Davis lingers on such gossip. I could do without dwelling on the drinking habits of Captain Kangaroo (Bob Keeshan, forever jealous of the acclaim for “Sesame Street”) or several of the book’s other trivial details. Do we really need to know that Cooney served boeuf bourguignon, “a traditional French country recipe . . . on Page 315 of the first volume of ‘Mastering the Art of French Cooking,’ ” to Lloyd Morrisett at their 1966 dinner?

Far more interesting are the failings and criticisms of the lavishly praised show. Terrence O’Flaherty, a television critic for The San Francisco Chronicle, accused “Sesame Street” of being “deeply larded with ungrammatical Madison Avenue jargon.” Carl Bereiter, a preschool authority, said, “It’s based entirely on audience appeal and is not really teaching anything in particular.” And Neil Postman complained that it relieved parents “of their responsibility to teach their children to read.”

The real challenge to the show came in the 1990s, around the time Joan Cooney retired as chairwoman of the Children’s Television Workshop, the program’s nonprofit governing body. Once revolutionary, “Sesame Street” came to be seen as a dated reminder of urban decay, while the purple dinosaur Barney took children’s television out to the clean suburban schoolyard. “None of Barney’s friends lives in a garbage can, and none grunts hip-hop,” National Review cheered. In response, “Sesame Street” made an ill-fated attempt at urban renewal, developing an extension to the set called “Around the Corner” that seemed “less like Harlem and more like any gentrified up-and-coming neighborhood in America,” Davis writes. Professional child actors were regularly employed for the first time.
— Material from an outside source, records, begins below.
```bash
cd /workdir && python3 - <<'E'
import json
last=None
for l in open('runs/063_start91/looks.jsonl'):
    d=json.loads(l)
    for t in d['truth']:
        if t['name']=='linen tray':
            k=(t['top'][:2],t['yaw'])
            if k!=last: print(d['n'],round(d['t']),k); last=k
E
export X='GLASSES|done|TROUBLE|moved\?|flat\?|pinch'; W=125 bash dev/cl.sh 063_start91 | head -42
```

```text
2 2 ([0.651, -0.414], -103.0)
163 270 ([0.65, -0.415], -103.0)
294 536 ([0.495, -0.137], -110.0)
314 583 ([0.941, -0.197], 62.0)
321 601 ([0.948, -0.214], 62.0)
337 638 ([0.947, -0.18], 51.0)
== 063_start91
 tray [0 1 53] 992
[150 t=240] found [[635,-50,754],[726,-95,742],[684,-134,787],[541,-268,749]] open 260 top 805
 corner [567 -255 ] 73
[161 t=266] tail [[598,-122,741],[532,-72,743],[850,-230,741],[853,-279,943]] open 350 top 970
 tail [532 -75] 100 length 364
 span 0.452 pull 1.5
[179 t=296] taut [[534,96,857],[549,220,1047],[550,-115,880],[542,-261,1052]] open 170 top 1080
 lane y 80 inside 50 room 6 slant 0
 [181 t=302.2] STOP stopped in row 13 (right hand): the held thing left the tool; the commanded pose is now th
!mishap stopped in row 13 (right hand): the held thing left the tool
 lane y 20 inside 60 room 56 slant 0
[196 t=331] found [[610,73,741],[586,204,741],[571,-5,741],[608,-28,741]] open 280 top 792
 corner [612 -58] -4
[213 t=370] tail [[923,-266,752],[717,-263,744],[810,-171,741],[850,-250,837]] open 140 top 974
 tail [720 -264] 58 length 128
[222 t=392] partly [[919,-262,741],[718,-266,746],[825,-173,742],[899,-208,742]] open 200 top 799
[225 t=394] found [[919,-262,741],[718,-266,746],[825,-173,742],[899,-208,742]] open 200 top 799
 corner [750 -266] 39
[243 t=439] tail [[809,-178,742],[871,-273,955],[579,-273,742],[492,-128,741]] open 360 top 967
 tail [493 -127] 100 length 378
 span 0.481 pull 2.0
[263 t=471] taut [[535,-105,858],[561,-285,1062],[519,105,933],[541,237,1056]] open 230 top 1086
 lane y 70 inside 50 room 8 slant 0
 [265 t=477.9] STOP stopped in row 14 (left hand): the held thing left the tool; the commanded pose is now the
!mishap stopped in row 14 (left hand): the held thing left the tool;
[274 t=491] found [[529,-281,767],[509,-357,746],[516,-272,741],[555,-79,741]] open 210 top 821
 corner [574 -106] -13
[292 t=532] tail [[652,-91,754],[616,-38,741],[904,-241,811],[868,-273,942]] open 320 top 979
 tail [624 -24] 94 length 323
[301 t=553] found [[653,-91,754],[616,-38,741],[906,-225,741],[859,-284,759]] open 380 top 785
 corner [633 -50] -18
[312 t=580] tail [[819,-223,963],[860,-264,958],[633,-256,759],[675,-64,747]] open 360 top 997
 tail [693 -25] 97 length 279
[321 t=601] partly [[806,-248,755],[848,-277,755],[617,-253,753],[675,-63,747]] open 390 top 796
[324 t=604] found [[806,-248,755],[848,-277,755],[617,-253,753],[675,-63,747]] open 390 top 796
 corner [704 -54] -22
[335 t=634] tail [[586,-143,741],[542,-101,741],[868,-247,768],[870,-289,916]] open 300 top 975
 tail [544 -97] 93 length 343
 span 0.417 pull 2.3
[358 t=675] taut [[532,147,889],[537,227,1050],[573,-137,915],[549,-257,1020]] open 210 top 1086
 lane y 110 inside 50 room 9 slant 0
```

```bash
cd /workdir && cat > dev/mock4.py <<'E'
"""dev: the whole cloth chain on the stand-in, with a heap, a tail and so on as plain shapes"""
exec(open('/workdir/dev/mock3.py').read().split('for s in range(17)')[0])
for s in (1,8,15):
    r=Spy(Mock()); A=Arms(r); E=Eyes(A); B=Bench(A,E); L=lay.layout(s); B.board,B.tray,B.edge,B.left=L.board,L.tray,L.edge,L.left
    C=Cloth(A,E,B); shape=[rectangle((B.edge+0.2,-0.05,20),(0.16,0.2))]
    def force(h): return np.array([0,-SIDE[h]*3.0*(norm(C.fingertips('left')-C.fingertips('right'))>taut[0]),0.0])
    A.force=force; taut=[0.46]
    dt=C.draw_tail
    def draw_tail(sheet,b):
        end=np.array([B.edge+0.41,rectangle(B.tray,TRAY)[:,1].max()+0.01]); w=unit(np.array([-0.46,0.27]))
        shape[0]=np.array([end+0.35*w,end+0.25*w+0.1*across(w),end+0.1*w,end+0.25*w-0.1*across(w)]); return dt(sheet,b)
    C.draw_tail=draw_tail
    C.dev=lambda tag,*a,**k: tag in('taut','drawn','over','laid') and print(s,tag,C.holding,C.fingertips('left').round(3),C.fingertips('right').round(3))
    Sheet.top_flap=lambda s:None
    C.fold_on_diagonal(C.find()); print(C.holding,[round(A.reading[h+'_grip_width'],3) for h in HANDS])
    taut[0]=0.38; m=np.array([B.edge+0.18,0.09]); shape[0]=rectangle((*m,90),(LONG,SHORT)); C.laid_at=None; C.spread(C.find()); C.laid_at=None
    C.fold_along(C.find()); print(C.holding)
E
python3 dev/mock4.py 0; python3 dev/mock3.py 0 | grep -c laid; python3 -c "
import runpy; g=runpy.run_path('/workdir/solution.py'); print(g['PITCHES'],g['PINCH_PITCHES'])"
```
The broken-window theory may have worked to clean up New York, but not so for “Sesame Street” — as its empire expanded abroad, ratings eroded at home, and the gentrified set was abandoned. “Sesame Street” ceased to be a reflection of its surroundings. Early on, the writer-producer Jon Stone rejected the traditional trappings of children’s television: “Sesame Street” would have “no Treasure House, no toy maker’s workshop, no enchanted castle, no dude ranch, no circus,” Davis says. But this is what “Sesame Street” had become, and perhaps what it really always was: an urban fantasy world born of ’60s idealism. Davis has written a tireless if not altogether artful history of this unique place. Here, finally, we get to touch Big Bird’s feathers.